Liebestod, además, representa el camino cada vez más profundo que Angélica Liddell está recorriendo desde la fuerza de la palabra a la majestuosidad de los gestos y el perenne balbuceo de palabras inconexas que se convierten en meros sonidos que las desfiguran. De esa gestualidad es de la que se nutre la obra para refrendar su carácter de ofrenda y sacrificio, en donde lo que en verdad importa es la ceremonia en sí y su metafísica gestual, lo que la convierten en universal por su esencialidad. Como esencial es la reivindicación del sufrimiento y la exposición del mutilado en contraposición al toro como tótem o dios de un Olimpo entregado al sacrificio del cuerpo y sus cenizas. En esa mutación de imágenes y gestos Liddell aún tiene tiempo de rendir homenaje a Francis Bacon, de quien parte la frase «El olor a sangre no se me quita de los ojos» para mostrarnos la materialidad de la carne mediante dos grandes piezas de carne vacuna que se apoderan del escenario en forma de levitación, y sobre las que se acopla la dramaturga en una secuencia sorprendente y única, por lo novedosa que nos puede llegar a resultar por más veces que la hayamos contemplado fuera del contexto teatral. Esa necesidad de poner el punto de mira sobre la parte más incómoda de nuestro universo es uno de los elementos que nunca faltan en las obras de Liddell. Una necesidad que proyecta en sus largos monólogos, en los que primero carga contra ella misma y sus espectadores, y luego contra la sociedad, que en esta ocasión se centra en la educación laica de Francia exenta de un dios al que venerar.

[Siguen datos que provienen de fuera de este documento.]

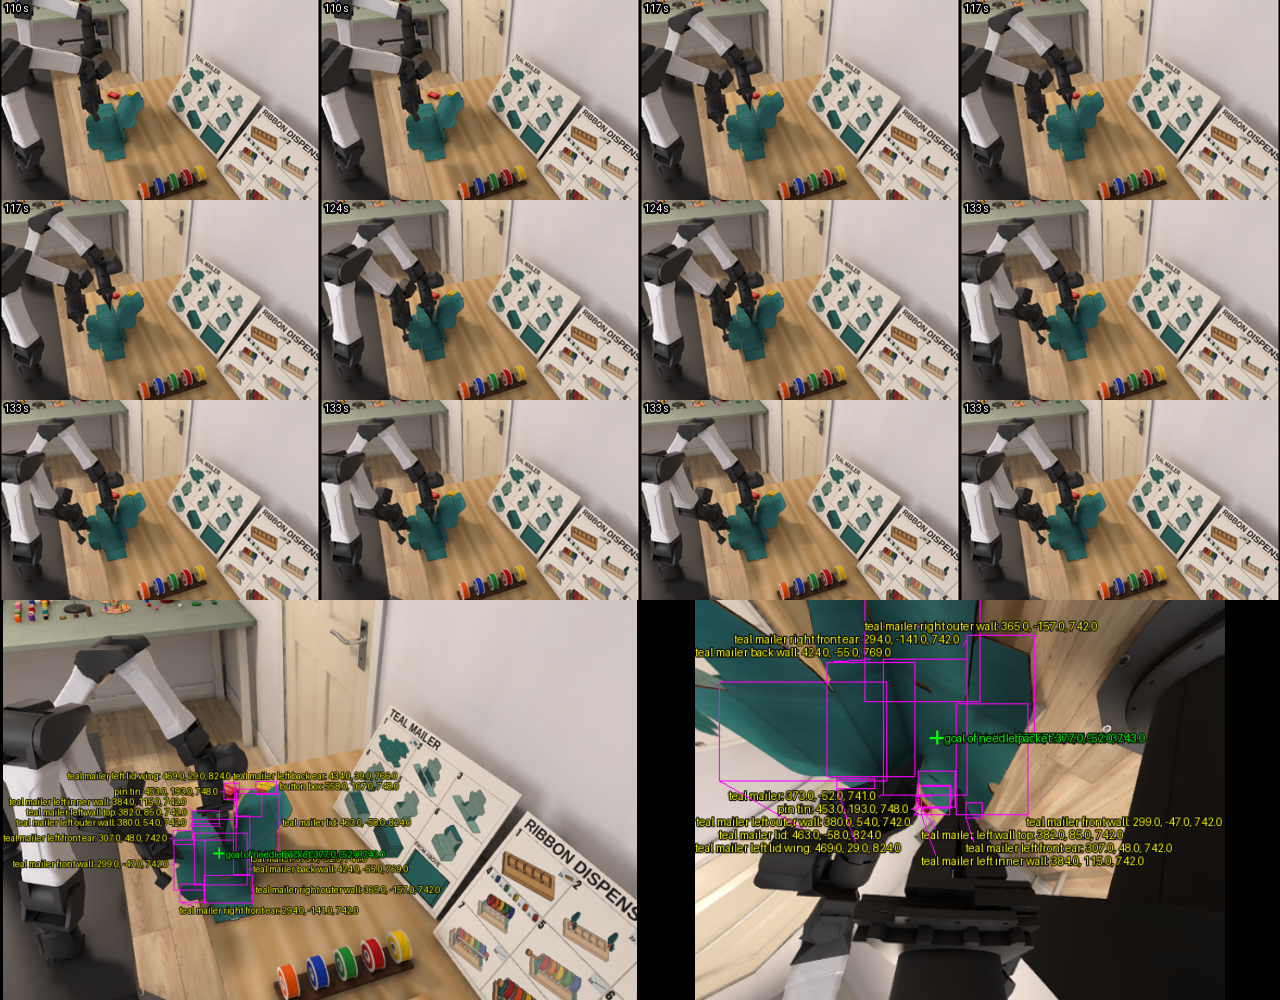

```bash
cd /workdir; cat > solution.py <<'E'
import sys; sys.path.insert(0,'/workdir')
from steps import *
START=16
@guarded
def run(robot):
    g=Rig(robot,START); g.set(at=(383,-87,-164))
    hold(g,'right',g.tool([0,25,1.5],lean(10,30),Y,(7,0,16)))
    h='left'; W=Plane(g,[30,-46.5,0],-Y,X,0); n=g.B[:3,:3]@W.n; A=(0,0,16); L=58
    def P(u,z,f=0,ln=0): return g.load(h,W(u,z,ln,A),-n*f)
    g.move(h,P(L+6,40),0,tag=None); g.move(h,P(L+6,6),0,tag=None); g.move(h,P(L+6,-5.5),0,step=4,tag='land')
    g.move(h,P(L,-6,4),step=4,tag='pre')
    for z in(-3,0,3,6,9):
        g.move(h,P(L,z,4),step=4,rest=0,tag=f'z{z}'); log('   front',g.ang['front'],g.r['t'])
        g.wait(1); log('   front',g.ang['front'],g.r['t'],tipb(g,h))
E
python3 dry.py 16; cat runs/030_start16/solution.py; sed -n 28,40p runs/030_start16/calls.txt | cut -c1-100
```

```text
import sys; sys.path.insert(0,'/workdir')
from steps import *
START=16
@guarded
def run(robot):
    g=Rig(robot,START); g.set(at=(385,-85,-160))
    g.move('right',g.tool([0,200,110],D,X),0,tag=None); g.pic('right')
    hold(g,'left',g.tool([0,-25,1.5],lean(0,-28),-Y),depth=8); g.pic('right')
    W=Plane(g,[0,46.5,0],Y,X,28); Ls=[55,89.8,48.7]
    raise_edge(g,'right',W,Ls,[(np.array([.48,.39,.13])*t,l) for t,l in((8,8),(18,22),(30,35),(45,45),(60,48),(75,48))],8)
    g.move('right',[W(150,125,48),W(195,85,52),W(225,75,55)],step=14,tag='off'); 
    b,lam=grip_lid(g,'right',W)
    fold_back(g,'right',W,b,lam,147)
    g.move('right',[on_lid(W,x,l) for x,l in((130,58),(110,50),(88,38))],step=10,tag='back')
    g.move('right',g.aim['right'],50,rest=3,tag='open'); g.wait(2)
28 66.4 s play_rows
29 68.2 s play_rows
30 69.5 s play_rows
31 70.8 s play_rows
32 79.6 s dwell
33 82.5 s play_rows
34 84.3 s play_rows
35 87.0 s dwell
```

Liebestod es una nueva propuesta escénica en la que Angélica Liddell vuelve a rodearse de sus vísceras para mostrarnos un universo duro y único. Un universo en el que no cabe sino las verdades del miedo, pues como muy bien nos dice en un momento de la representación: «¿Por qué no dices lo que de verdad piensas?». Y es en esa apelación a la verdad donde nos deja retratados al resto como meros representantes de la sociedad de la posverdad.
Ángel Silvelo Gabriel.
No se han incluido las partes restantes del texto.